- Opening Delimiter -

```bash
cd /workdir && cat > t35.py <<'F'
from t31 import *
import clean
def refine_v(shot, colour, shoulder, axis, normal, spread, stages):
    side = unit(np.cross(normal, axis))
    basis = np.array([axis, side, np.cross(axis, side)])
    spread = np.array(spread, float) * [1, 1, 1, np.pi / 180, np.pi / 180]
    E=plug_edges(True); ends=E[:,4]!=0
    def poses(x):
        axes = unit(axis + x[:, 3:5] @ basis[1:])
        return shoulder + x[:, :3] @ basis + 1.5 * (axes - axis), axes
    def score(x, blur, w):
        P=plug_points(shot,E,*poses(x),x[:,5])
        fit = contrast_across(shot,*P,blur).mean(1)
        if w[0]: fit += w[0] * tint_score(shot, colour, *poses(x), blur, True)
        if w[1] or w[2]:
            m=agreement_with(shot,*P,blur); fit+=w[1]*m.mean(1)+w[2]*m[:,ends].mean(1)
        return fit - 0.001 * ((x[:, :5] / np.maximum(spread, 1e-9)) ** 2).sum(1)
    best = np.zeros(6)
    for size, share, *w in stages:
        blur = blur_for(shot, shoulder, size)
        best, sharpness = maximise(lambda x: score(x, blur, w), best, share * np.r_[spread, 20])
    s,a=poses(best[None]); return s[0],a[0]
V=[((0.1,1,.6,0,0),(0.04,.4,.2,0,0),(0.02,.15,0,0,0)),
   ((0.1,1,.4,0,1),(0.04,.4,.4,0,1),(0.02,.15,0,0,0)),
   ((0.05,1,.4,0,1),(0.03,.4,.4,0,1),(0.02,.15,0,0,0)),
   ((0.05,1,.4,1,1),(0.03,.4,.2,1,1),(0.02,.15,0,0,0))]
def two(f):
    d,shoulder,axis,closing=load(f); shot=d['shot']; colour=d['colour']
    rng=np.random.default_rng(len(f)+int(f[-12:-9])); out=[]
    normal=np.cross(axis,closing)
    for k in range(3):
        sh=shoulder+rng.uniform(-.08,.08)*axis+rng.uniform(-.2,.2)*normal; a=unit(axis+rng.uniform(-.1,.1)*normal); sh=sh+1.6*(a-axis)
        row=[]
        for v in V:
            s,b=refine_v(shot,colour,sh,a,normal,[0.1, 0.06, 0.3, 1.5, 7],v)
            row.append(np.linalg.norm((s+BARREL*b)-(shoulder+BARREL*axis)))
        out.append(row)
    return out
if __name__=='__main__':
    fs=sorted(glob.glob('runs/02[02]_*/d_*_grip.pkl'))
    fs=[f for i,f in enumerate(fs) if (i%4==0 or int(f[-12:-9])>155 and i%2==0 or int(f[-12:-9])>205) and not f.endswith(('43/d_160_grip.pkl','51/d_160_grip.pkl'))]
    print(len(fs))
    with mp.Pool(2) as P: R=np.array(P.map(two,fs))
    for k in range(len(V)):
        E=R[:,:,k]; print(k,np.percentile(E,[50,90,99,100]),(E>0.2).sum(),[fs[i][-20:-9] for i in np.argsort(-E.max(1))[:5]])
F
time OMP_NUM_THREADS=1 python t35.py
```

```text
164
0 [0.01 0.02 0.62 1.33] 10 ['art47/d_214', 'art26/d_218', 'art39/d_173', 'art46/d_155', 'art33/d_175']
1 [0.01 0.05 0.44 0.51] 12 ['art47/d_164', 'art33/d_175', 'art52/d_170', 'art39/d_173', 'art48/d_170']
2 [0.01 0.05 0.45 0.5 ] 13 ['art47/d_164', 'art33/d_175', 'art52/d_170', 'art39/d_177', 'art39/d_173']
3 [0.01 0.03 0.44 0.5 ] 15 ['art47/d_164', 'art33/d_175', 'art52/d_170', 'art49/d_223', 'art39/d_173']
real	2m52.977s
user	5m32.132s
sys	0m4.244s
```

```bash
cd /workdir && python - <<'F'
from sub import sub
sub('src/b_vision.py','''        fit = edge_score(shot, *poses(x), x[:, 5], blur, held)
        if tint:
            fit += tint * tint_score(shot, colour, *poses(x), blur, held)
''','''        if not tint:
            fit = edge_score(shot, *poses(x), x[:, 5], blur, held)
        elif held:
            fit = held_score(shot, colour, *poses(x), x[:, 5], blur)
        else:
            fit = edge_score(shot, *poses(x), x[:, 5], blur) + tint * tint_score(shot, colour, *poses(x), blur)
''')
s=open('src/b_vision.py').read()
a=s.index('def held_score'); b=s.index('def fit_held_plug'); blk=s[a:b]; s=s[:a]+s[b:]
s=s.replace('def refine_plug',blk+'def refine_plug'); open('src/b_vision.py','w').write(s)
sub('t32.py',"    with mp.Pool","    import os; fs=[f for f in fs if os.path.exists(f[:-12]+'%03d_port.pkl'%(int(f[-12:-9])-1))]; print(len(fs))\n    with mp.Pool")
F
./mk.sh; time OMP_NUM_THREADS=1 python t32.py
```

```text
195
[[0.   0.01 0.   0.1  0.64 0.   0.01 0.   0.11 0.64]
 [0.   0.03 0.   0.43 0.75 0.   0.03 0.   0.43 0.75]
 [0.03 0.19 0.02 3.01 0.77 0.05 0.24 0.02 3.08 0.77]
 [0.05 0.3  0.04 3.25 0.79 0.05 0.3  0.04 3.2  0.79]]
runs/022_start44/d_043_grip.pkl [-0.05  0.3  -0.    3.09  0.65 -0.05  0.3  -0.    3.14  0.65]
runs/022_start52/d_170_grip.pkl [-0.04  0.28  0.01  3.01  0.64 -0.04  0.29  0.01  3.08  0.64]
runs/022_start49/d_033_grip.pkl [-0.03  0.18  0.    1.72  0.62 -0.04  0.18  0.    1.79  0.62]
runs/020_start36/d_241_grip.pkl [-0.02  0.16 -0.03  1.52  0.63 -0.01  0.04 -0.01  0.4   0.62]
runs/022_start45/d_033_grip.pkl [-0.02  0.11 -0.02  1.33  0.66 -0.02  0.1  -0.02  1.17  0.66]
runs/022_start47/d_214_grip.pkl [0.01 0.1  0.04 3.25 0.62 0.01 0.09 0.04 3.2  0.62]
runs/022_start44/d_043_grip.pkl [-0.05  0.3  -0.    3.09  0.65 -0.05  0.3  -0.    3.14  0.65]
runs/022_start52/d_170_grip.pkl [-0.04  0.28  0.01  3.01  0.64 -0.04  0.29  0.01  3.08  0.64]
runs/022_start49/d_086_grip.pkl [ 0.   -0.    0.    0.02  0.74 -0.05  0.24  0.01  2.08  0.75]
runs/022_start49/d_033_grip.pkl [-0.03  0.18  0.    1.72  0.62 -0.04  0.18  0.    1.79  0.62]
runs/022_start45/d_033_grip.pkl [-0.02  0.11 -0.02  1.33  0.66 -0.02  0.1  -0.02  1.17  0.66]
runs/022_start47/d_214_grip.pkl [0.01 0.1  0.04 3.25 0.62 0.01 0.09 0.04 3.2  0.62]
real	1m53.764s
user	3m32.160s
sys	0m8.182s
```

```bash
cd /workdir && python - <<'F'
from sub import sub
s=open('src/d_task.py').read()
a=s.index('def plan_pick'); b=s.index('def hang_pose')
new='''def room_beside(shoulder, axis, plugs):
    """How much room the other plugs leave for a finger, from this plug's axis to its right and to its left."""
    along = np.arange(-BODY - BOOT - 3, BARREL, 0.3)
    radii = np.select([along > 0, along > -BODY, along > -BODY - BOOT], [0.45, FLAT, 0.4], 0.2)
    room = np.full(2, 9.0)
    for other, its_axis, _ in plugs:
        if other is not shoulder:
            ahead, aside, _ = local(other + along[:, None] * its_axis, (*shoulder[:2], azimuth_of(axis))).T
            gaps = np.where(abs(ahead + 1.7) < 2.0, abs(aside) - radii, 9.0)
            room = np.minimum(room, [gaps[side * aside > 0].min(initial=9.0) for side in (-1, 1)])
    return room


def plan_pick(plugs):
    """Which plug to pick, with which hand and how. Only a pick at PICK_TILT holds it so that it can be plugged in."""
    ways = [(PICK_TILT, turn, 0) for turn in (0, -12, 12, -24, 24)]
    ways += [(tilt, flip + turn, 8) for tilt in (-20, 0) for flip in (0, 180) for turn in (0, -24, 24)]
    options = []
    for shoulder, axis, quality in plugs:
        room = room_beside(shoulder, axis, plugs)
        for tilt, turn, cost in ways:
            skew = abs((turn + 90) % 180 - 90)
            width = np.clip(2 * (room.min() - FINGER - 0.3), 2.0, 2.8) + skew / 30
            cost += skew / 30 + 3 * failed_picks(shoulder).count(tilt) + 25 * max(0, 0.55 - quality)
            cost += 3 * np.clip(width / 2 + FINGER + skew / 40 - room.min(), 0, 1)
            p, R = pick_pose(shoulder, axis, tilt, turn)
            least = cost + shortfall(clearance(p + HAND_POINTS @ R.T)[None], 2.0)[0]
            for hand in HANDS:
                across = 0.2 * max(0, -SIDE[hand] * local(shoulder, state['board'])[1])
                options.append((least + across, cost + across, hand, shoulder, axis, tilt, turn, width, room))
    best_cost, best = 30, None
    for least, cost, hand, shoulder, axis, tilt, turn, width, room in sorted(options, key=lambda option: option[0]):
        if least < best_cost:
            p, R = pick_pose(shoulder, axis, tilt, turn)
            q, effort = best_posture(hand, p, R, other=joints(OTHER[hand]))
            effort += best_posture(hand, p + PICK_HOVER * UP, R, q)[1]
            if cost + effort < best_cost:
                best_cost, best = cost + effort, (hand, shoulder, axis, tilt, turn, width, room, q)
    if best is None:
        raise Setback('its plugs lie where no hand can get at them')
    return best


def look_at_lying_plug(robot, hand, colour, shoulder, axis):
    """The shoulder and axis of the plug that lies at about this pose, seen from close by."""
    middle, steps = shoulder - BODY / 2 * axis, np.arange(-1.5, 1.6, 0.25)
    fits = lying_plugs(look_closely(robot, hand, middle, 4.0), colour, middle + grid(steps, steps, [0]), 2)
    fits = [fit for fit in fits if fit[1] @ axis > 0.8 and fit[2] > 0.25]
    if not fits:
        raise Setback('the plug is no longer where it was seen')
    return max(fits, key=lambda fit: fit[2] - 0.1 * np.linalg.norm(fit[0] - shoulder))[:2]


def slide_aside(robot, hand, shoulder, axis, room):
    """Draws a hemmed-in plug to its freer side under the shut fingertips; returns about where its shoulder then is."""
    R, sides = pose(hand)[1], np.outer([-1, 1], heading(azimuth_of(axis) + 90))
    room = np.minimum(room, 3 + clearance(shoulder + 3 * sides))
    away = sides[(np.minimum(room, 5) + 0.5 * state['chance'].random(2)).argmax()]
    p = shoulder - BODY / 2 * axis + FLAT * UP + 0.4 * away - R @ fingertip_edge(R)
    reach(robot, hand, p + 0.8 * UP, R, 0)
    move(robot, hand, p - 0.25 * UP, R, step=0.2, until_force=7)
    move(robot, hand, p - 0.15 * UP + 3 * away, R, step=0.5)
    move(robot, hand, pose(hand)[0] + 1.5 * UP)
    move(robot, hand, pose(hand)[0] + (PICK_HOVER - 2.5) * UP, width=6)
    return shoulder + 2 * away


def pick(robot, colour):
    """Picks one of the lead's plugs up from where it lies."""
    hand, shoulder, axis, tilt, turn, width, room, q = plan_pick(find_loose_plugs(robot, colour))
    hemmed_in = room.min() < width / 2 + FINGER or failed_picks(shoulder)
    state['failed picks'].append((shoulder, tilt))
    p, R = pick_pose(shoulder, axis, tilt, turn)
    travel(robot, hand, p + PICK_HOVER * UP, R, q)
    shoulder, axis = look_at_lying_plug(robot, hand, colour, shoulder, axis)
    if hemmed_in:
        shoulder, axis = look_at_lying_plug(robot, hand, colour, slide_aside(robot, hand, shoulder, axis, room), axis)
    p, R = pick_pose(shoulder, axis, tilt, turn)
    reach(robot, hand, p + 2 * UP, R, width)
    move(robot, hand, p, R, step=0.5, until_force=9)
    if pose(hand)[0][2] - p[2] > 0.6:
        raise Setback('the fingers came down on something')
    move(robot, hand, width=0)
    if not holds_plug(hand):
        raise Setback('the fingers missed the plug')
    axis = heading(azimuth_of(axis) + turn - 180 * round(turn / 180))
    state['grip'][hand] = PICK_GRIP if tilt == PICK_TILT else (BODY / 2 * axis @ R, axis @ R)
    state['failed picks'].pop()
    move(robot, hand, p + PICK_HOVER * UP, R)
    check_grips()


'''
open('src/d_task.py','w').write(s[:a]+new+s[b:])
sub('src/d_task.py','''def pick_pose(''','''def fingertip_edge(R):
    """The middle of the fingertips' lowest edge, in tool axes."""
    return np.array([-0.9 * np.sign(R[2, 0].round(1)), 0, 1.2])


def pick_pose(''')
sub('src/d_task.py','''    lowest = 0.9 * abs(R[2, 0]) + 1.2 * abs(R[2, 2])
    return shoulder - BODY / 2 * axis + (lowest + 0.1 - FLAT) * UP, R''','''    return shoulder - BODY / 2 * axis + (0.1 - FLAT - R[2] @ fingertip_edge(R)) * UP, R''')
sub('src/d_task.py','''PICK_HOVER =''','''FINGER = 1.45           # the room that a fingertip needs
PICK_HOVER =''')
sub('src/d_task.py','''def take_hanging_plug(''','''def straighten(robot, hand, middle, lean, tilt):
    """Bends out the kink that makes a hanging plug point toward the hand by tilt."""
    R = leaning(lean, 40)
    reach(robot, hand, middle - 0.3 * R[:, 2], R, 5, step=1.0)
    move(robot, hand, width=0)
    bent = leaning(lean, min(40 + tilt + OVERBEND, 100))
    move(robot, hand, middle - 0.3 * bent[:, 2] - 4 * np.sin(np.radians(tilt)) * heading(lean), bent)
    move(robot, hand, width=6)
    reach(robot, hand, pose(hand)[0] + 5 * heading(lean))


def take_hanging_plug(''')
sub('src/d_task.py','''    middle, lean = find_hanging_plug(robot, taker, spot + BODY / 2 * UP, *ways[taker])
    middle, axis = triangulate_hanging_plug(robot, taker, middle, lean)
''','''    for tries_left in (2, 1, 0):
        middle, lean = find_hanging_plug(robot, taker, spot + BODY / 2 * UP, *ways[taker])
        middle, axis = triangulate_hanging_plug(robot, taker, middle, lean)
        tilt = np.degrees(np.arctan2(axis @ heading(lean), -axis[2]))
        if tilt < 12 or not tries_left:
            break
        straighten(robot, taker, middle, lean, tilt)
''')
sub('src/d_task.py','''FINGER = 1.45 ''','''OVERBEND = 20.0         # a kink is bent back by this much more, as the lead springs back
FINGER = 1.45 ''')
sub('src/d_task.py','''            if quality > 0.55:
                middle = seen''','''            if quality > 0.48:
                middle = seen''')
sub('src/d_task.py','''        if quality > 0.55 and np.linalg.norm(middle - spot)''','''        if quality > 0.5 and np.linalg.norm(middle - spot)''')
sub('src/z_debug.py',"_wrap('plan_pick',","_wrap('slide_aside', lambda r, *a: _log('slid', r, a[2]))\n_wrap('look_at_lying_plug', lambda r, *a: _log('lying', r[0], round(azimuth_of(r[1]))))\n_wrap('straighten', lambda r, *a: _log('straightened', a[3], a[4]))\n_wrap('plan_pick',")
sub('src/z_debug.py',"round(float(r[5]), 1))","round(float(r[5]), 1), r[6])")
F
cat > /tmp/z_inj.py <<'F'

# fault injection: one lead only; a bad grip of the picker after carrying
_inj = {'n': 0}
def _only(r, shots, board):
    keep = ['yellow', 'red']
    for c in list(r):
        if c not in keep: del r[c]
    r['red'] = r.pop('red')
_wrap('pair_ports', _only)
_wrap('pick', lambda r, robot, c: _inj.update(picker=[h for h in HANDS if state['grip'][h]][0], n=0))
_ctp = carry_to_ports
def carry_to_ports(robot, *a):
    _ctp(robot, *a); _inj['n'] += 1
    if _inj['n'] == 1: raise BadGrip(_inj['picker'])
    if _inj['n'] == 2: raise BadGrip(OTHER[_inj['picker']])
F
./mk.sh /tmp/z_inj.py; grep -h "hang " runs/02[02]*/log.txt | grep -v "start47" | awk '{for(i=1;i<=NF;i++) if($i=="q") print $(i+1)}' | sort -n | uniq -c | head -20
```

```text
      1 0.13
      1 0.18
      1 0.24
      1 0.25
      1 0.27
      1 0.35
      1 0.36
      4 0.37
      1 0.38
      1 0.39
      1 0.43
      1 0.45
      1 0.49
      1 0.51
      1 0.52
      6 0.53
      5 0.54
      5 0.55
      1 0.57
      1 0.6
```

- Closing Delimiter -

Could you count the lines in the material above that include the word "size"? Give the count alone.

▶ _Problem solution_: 2